🇰 🇴 🇵 🇮 🇠🇮 🇹 🇦 🇲
Atribut Ormas dan Batasannya: Antara Identitas dan Ancaman Simbolik
Artikel
Dr. Sunardi, S.H., M.H
Di tengah maraknya organisasi kemasyarakatan (ormas) yang tumbuh dan beraktivitas di ruang publik, pakaian dan atribut sering kali menjadi simbol identitas dan kekuatan. Namun, perlu diingat bahwa tidak semua simbol boleh digunakan secara bebas. Negara memiliki batasan yang jelas terkait hal ini demi menjaga ketertiban dan menghindari penyalahgunaan simbol kekuasaan.
Mengapa Atribut Ormas Perlu Diatur?
Atribut, seragam, dan lambang merupakan bagian penting dari identitas ormas. Sayangnya, dalam banyak kasus, atribut yang digunakan menyerupai seragam militer atau kepolisian. Ini menimbulkan kebingungan, bahkan ketakutan, di tengah masyarakat. Tidak jarang, atribut dipakai untuk menunjukkan dominasi atau menebar intimidasi dalam unjuk rasa, penggalangan massa, hingga aksi sweeping.
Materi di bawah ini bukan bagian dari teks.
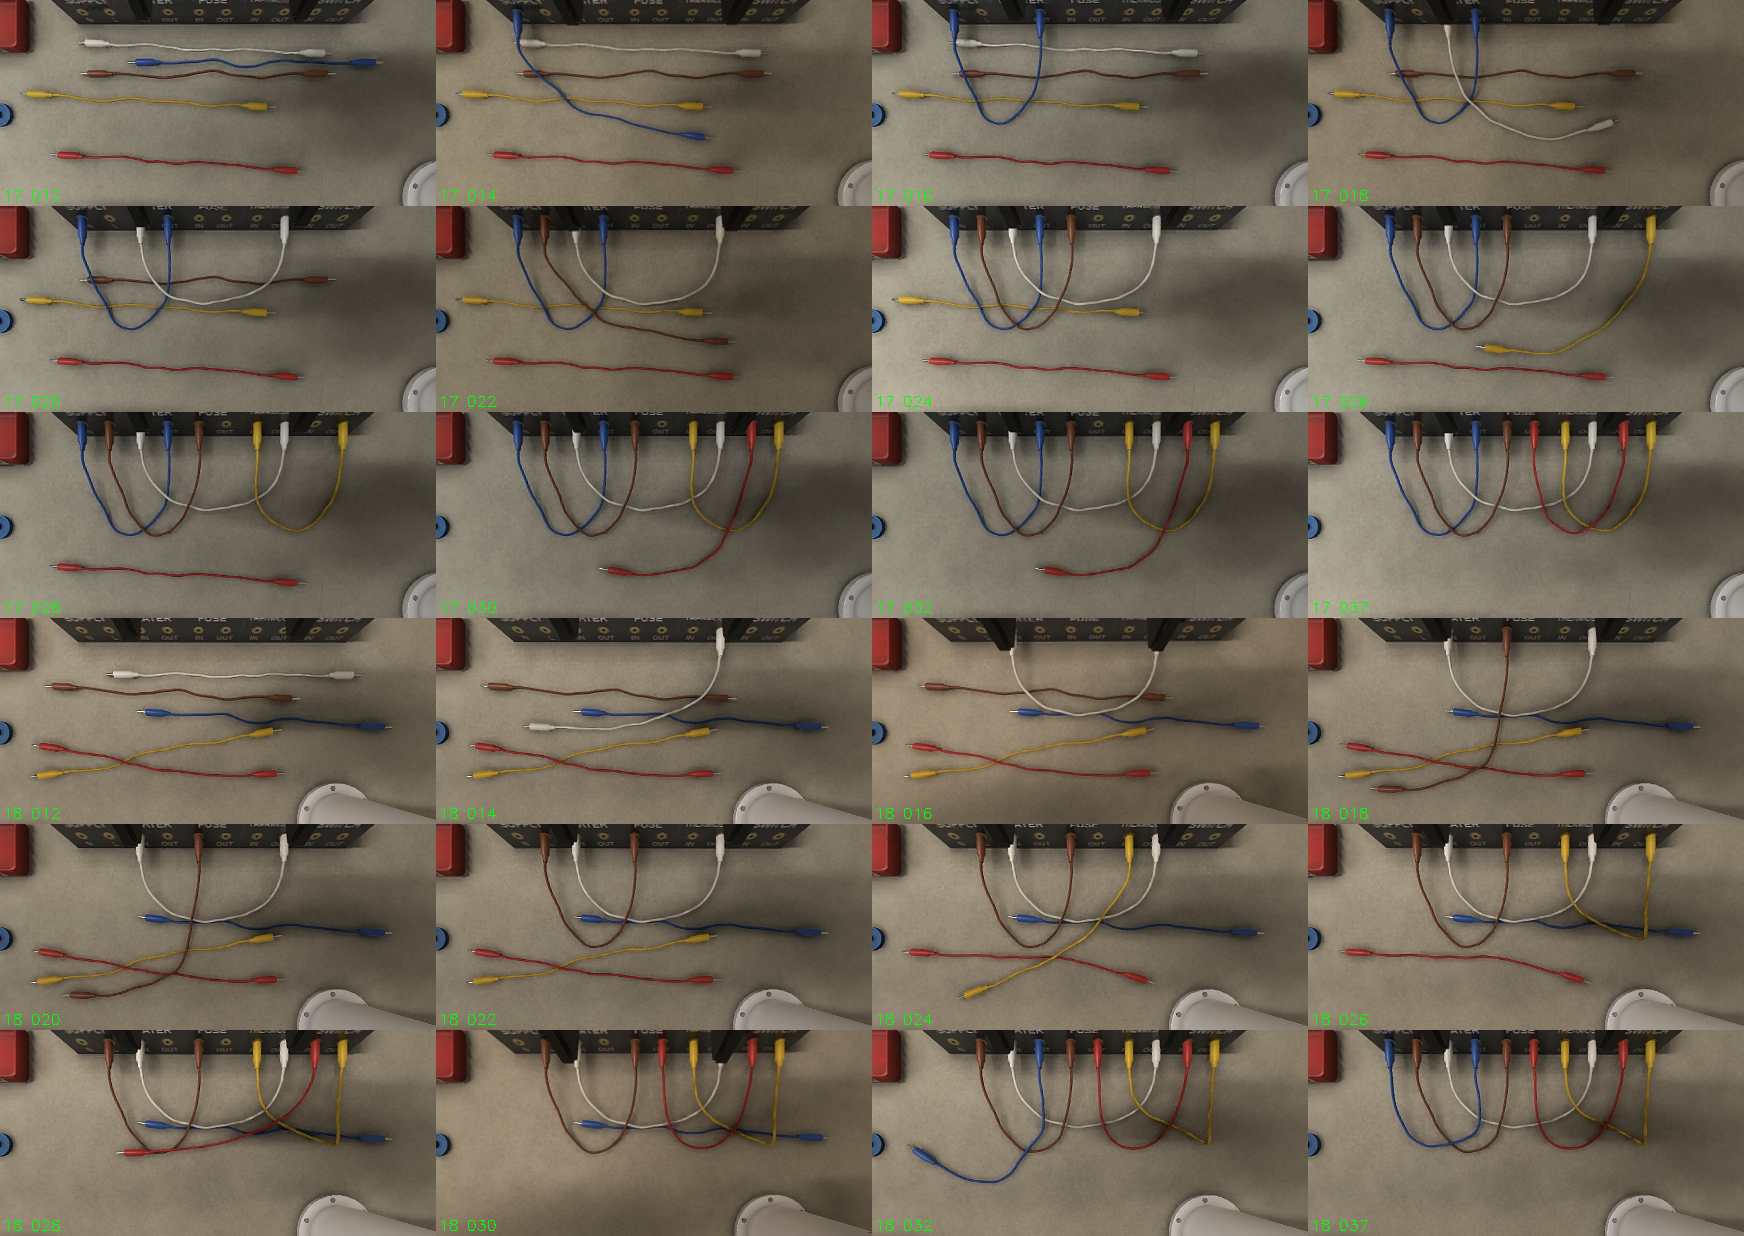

Landasan Hukum: UU Ormas dan Larangan Atribut Militeristik
Undang-Undang Nomor 17 Tahun 2013 tentang Organisasi Kemasyarakatan (yang telah diubah dengan UU Nomor 16 Tahun 2017) menegaskan larangan ini secara eksplisit:
Pasal 59 ayat (3): Ormas dilarang menggunakan nama, lambang, atau atribut yang menyerupai institusi negara atau ormas lain.
Pasal 59 ayat (4): Ormas dilarang menggunakan atribut militer atau menyerupai seragam TNI dan Polri.
Pelanggaran terhadap aturan ini bukan sekadar pelanggaran administratif, tetapi bisa merujuk pada pelanggaran pidana, apalagi jika disertai tindakan kekerasan atau penyalahgunaan wewenang simbolik.
Maklumat Kapolri dan Aturan Tambahan
Kepolisian melalui Maklumat Kapolri No. MAK/1/I/2021 juga memperingatkan masyarakat agar tidak menggunakan simbol atau atribut organisasi yang telah dilarang, terutama jika terkait paham radikalisme atau potensi mengganggu keamanan nasional.
Sanksi: Tidak Sekadar Teguran
Bagi individu atau kelompok yang melanggar aturan tersebut, sanksinya bisa berupa:
Sanksi administratif: pembubaran organisasi, pencabutan status badan hukum.
Sanksi pidana: termasuk penjara bagi mereka yang memakai atribut resmi negara secara tidak sah, sebagaimana diatur dalam KUHP dan UU Ormas.
Menjaga Ketertiban, Bukan Membungkam Ekspresi
Perlu ditekankan bahwa regulasi ini tidak ditujukan untuk membungkam ekspresi ormas, melainkan memastikan bahwa tidak ada simbol kekuasaan yang disalahgunakan. Atribut bukan sekadar kain dan lambang—ia bisa menjadi alat mobilisasi, manipulasi, bahkan penindasan jika tidak dikontrol secara adil dan tegas.
KOPI HITAM meyakini bahwa ormas berperan penting dalam demokrasi. Namun kekuatan sosial ini harus dikelola dengan etika, tanggung jawab, dan patuh terhadap hukum. Atribut adalah bagian dari komunikasi publik, maka jangan sampai jadi senjata yang mengancam ruang hidup bersama.